Posted in Africa, Articles, History, Media Archive on 2014-02-07 23:15Z by Steven

Decrying White Peril: Interracial Sex and the Rise of Anticolonial Nationalism in the Gold Coast

The American Historical Review
Volume 119, Issue 1 (February 2014)
pages 78-110
DOI: 10.1093/ahr/119.1.78

Carina E. Ray, Associate Professor of African and Afro- American Studies
Brandeis University, Waltham, Massachusetts

In the summer and fall of 1919, the African-owned Gold Coast press was awash with news stories and impassioned commentary about the postwar race riots that had recently devastated Liverpool, Cardiff, and other major port cities in Britain. Angered by the sexual politics underlying the riots, Gold Coast commentators were quick to point out that the ports’ white rioters were not the only ones aggrieved by interracial sexual relations. Atu, a regular columnist for the Gold Coast Leader, responded to news that black men were targeted for repatriation after being attacked on the ports’ streets for “consorting with white women” by reminding his readers “that in their own country white men freely consort with coloured women, forming illicit alliances, and in many cases leaving on the coast abandoned offspring to the precarious protection of needy native families.” He continued, “It does not require much skill to diagnose the canting hypocrisy underlying” the riots, but the question now was whether “any sensible man [could] suppose that these men will return to their homes to view with complacency the spectacle of white men associated with  coloured women.” In a few short lines, Atu vivified the “tensions of empire” created  by the movement of African men between metropole and colony, and their different  systems of raced and gendered sexual access.

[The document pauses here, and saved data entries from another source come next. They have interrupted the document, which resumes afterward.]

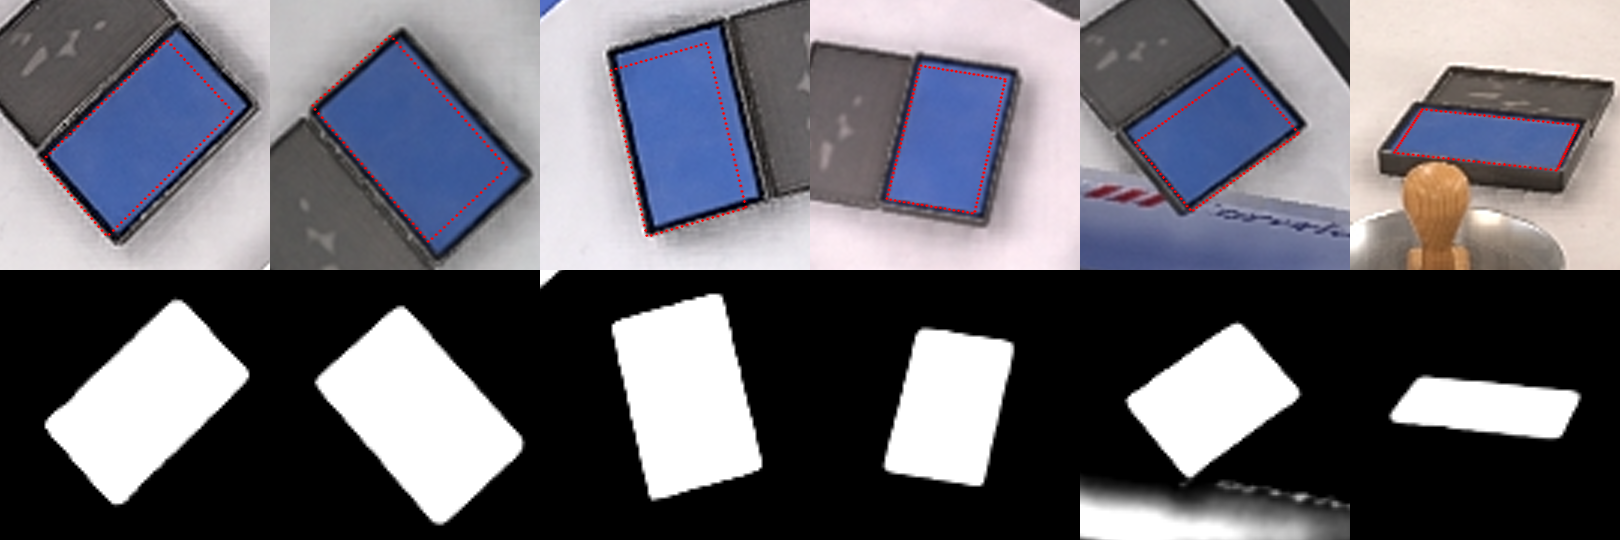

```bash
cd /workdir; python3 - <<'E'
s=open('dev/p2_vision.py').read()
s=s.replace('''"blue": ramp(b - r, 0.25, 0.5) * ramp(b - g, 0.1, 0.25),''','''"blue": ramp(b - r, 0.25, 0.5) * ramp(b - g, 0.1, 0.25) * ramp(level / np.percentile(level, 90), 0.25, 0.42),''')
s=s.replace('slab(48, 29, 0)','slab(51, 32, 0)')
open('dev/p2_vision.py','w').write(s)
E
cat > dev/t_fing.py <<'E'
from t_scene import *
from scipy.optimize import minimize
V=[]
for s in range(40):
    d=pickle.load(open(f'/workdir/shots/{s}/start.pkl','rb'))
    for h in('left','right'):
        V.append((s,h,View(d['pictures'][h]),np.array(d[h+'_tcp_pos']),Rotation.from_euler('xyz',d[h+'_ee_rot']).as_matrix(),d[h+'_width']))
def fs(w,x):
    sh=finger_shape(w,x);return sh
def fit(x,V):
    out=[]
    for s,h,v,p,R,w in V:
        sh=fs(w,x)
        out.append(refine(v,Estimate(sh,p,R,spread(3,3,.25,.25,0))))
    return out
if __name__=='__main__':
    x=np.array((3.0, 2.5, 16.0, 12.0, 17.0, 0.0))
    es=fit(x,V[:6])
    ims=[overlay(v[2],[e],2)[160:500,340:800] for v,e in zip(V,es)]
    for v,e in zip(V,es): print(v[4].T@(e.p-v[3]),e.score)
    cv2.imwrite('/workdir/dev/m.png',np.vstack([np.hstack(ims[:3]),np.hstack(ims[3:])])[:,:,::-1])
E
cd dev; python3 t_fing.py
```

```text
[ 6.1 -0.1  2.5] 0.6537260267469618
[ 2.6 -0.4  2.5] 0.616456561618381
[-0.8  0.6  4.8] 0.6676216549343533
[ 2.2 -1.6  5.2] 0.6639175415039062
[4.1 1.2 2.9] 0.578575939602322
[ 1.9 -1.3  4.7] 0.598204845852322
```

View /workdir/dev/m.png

Not long after, the Leader published a series of commentaries under the provocative  title “Immoral Sanitation.” The unnamed author of the series’ first installment declared that unseemly sexual liaisons between African women and European men had transformed the “social life” of Sekondi, a busy coastal town in the Gold Coast’s Western Province, into “a condition of depravity.” Elsewhere in the colony,  “a woman who boldly acknowledges herself the kept mistress of a European is thrown out of society and virtually looked down upon by men and women of respectability,”  claimed the writer. In Sekondi, however, he accused “energetic advocates of this dishonourable mode of life” of enticing young women into sexual relationships with European men, whose “carnal lust” was causing the moral deterioration of the town’s womenfolk. The claims made in the “Immoral Sanitation” series, argued Leader columnist Atu, were more broadly applicable to “other parts of the country where this traffic,” which he likened to “prostitution on the part of African women by a class of white men of a low caste,” was carried on.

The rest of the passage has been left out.